= Book of Mormon (Mormon's record) =

Book of the Book of Mormon

The Book of Mormon is a book, or subdivision, of the larger Book of Mormon consisting of nine chapters. According to the text, the first seven chapters were abridged by the prophet Mormon and the last two by his son Moroni.

The book thus explains the claimed provenance of the Book of Mormon as an ancient record, mostly of the Nephites, compiled by Mormon and Moroni on the golden plates.

== Synopsis ==
===Early life===
Ammaron comes to Mormon when he is ten years old, because Ammaron judges him to be a serious child who was very intelligent. He tells Mormon that when he will be 24 years old, he must to go to the land of Antum and to the hill Shim, where he can find all the plates which Ammaron buried. He is supposed to take only the plates of Nephi but leave the other plates in the ground. Then he is to keep a journal of the doings of his people on the plates of Nephi.

When Mormon is 11, his father Mormon takes him south to the land of Zarahemla. Mormon finds that land to be completely covered with buildings and people. He witnesses a war between the Nephites and Lamanites along the borders of Zarahemla. The Lamanites are beaten by a force of 30,000 Nephites, then they withdraw and there is peace for four years.

There is so much wickedness among the Nephites that Jesus Christ orders a recall of his three glorified disciples, and their work of miraculous healing comes to an end. But Mormon himself receives the Holy Spirit because of the soberness of his mind. He wants to become a preacher, but his mouth is stopped shut by God due to the wilful rebellion of the Nephites.

There are robbers among the Lamanites who roam the land, causing the Nephites to bury their worldly goods in the earth, but the land is cursed, and it will not securely hold their valuables.

===Leader of the armies===

When war comes again between the Nephites and Lamanites in AD 327, Mormon is appointed the leader of their armies because he is large in stature, despite being only 16 years old. But the Lamanite armies are so great that Mormon's armies will not fight, and they began a retreat toward the north.
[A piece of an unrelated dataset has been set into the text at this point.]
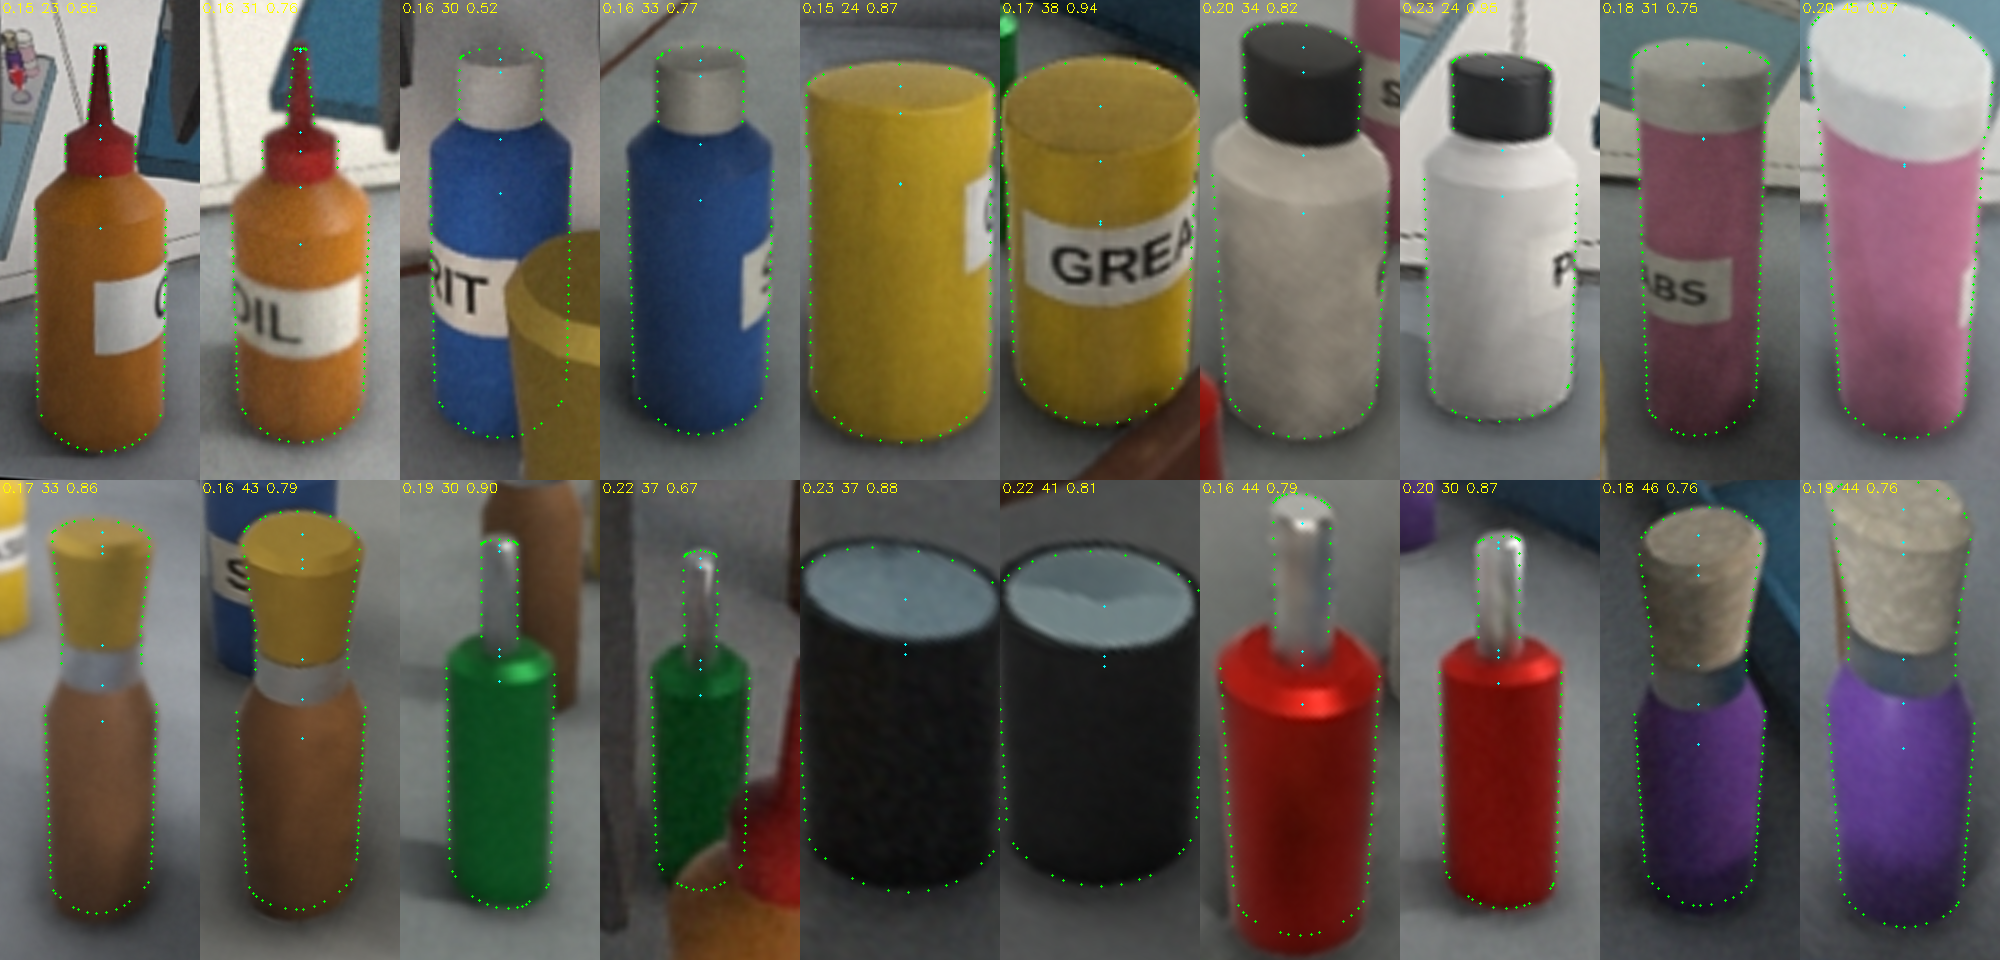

There they take possession of the city of Angola and fortify it to defend against the Lamanites. But it is still not enough, and they are driven by their enemies out of the city and out of the land of David. Then Mormon's army comes to the land of Joshua and try to make a stand, with the western sea hard by. The Lamanite king Aaron comes against Mormon's 42,000 with 44,000 of his own men, and is defeated in battle. This occurs in AD 331.

Finally it dawns on the Nephites that they cannot keep their own property on account of the robbers and the cursed land, and there arises a great lamentation. Mormon hopes that they will now turn back to the Lord and receive his blessings again, but his hope is in vain, because they are not sorrowful for their sins, but sorrowful for their lost property.

The Nephites are pursued by the Lamanites to the land of Jashon before Mormon can get them to stop and make another stand. The city of Jashon, by coincidence, is near the place where Ammaron told Mormon to dig up the plates of Nephi, which Mormon promptly did. Fourteen years prior, Ammaron told Mormon to dig up only the plates of Nephi and update them with the current doings of the Nephites. But Mormon has seen nothing but wickedness and abominations around him all his life, so he makes an account of them on the plates of Nephi and they end up in the hill of Cumorah. But only a brief summary of their wickedness is recorded on the plates that Joseph Smith translated.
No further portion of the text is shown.